The summer saw a significant new development in the Securities and Exchange Commission’s (“SEC”) whistleblower bounty program but failed to see any development on obtaining clarification as to the reach of the Dodd-Frank Act’s whistleblower protection provision. While the SEC was busy finalizing the first-ever award to an employee working in the area of compliance, the courts were intent on taking a break from dealing with attempts by whistleblowing employees, and their SEC amici, to achieve clarity on the issue of whether reporting internally, but not to the SEC, is sufficient to fall within the protections of the Dodd-Frank Act’s anti-retaliation provision.

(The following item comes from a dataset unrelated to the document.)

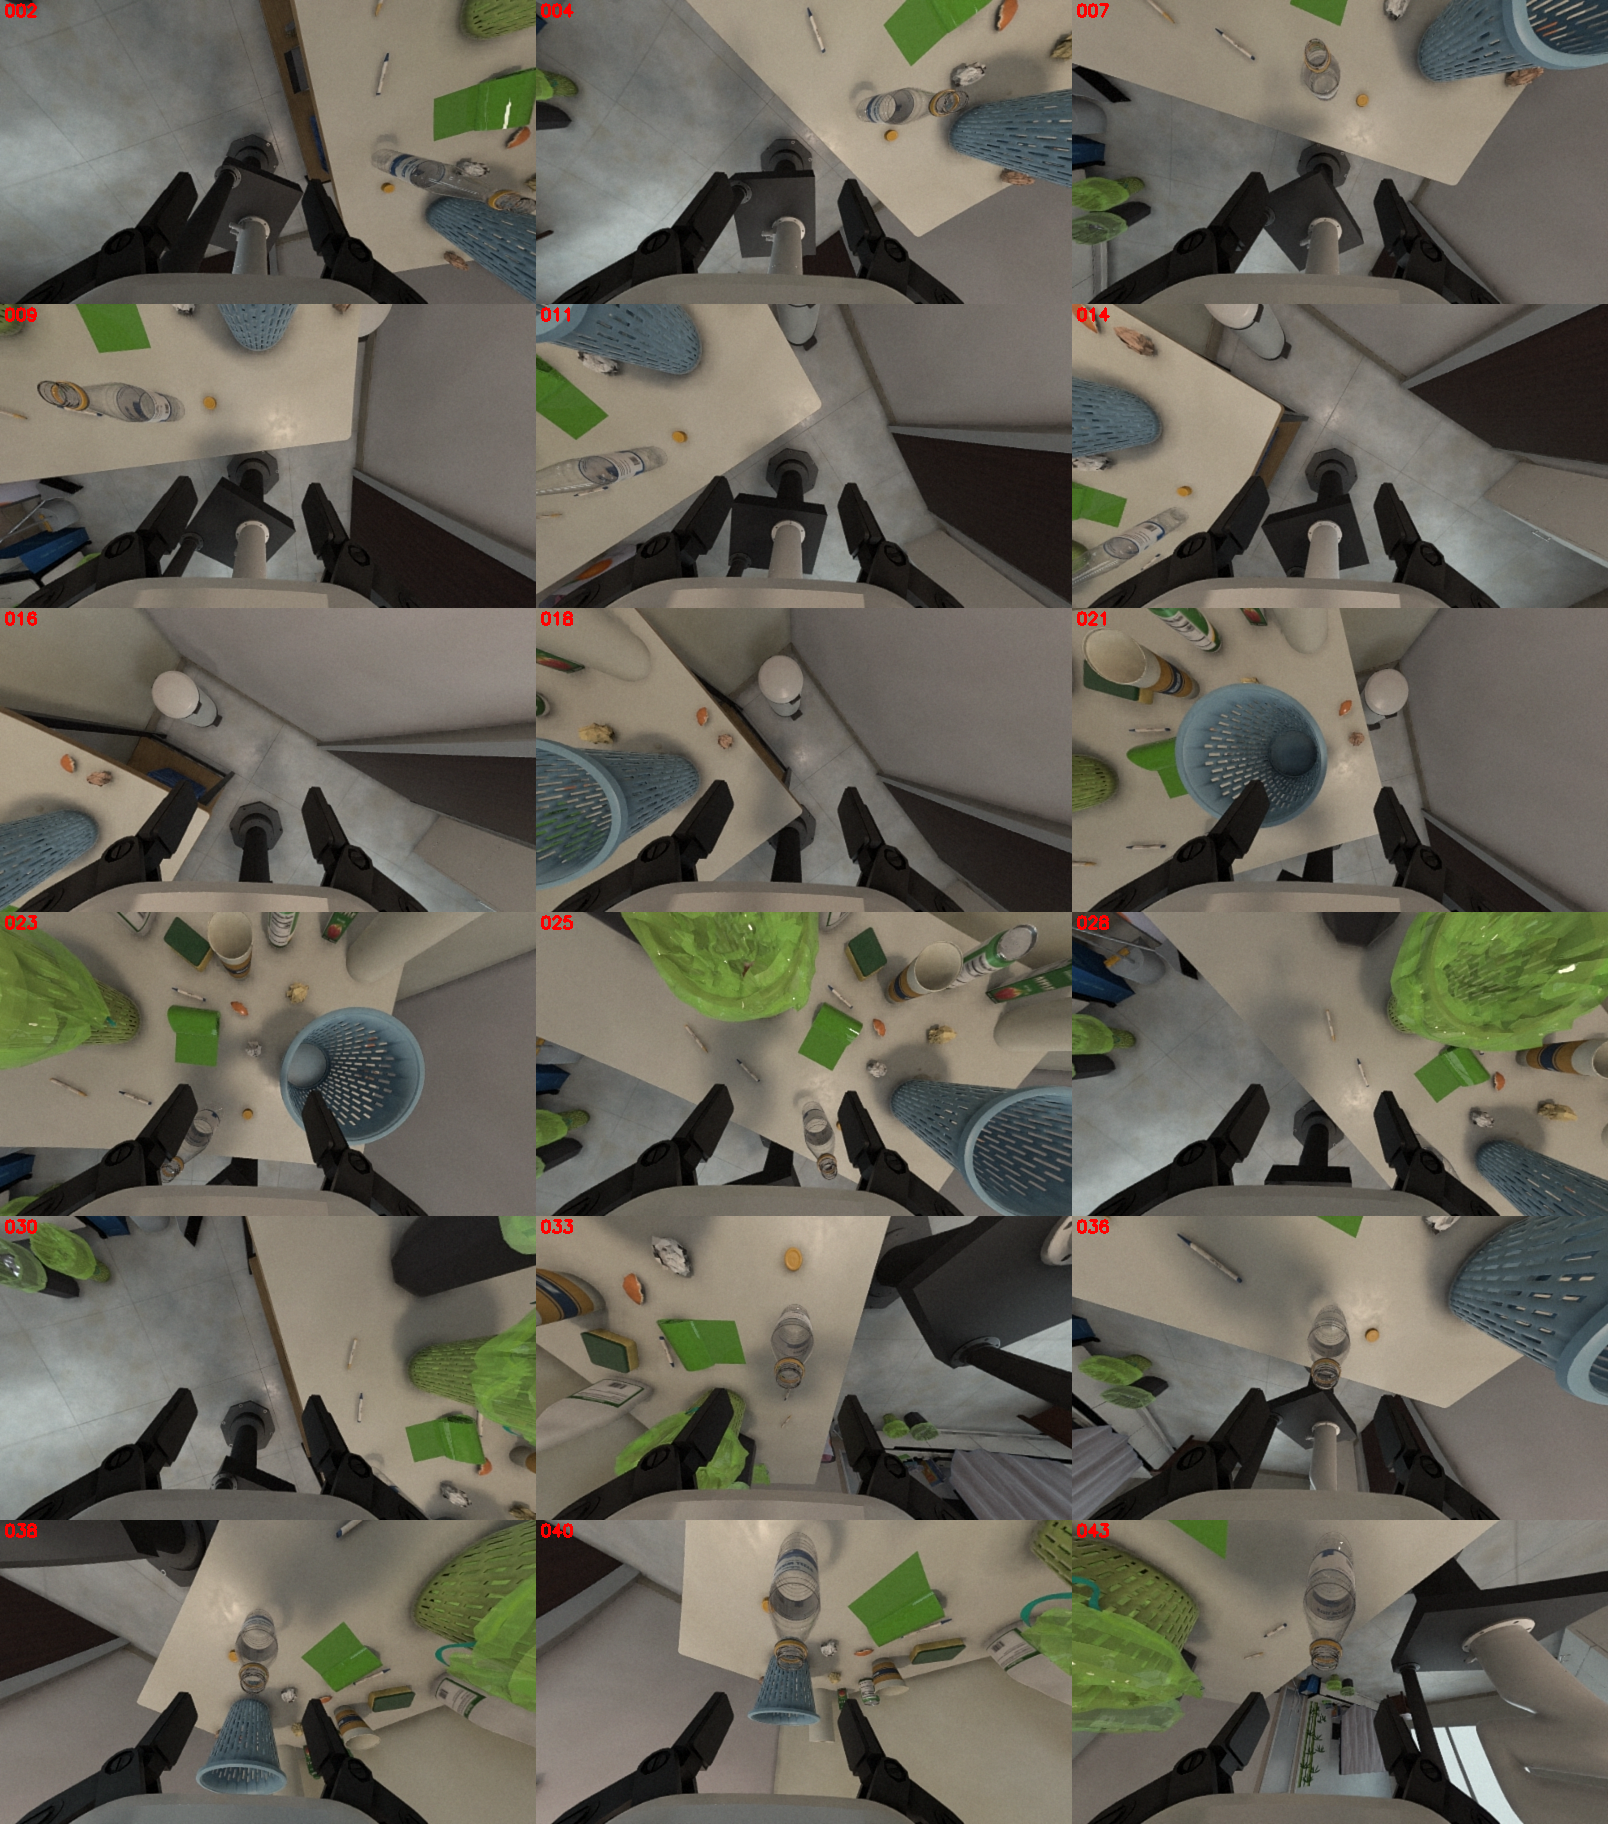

On August 29, 2014, the SEC announced its first award to a whistleblower who worked in the area of audit and compliance. The news was met with significant interest because of the employee’s position with the company, but it also caused a splash because the SEC inadvertently published a reference number in the award decision that allowed news media to connect the award to a specific SEC complaint filed against Phillip J. DeZwirek in August 2013. News of the SEC’s leak highlighted the fact that the program still is in its infancy and the SEC continues to have to learn how to properly manage a whistleblower program that promises so much anonymity and encourages vast numbers of complaints.
Interestingly, the SEC’s leak overshadowed somewhat the importance of the actual award. To collect a whistleblower bounty, you must provide “original information,” andSection 240.21F-4 of the SEC’s Rules provides that the SEC will not consider information to be “original” if it was obtained in connection with a legal representation, an audit, or by an employee performing compliance or audit functions, except when the whistleblower has a reasonable basis to believe that disclosure will prevent the entity from engaging in conduct likely to cause a substantial injury to the financial interest or property of the entity or its investors; the whistleblower has a reasonable basis to believe that the entity is engaging in conduct that will impede an investigation of the misconduct; or at least 120 days have passed since the whistleblower reported the information internally.
According to the SEC, the whistleblower in this recent case, who was awarded a $300,000 bounty, worked in the area of compliance, reported the suspected wrongdoing internally and only reported to the SEC after 120 days had passed and the company failed to act on the information. As the SEC suggested in announcing the award, compliance employees are in the exact position to obtain the type of original information that the Act requires to support a whistleblower claim. Thus, companies should be aware that failure to act in a timely manner on a report of potential wrongdoing made internally by such an employee could lead to similar consequences.
Whereas this award represents a first for the Dodd-Frank whistleblower bounty program, the debate over whether an employee qualifies as a “whistleblower” if he or she reports the suspected misconduct only internally continues without resolution. Practitioners, whistleblowers, and likely even the SEC had hoped for guidance from the Second Circuit Court of Appeals in the case Liu Meng-Lin v. Siemens AG, No. 13-4385-cv. As I predicted in “If You See Something, Say Something, But Maybe Only to the SEC,” last month the court resolved the Liu case on extraterritoriality grounds and did not address whether the plaintiff’s internal report of misconduct implicated the Dodd-Frank Act’s anti-retaliation protections. Last week, the Eighth Circuit Court of Appeals also declined to weigh in on this issue by denying permission to file an interlocutory appeal to COR Clearing LLC (“COR”) in Bussing v. COR Clearing LLC, No. 14-8015. In that case, COR asked the appellate court to hear its challenge to the District of Nebraska federal court’s refusal to dismiss a retaliation claim by a former executive who reported misconduct to the Financial Industry Regulatory Authority (“FINRA”) and to COR executives, but not to the SEC.
It remains to be seen whether any other appellate court will follow the Fifth Circuit Court of Appeal’s ruling in Asadi v. G.E. Energy (USA), L.L.C., that an employee was not a Dodd-Frank “whistleblower” because he did not “provide information relating to a violation of the securities laws to the SEC.” (I analyzed the Asadi opinion and its likely effect on internal reporting in “When Is A ‘Whistleblower’ Not Really A ’Whistleblower’?”). As I have cautioned before, until there is clarity, employers should continue to act quickly to investigate potential misconduct reported by employees who likely will also report out to the SEC to ensure that they are protected from retaliation.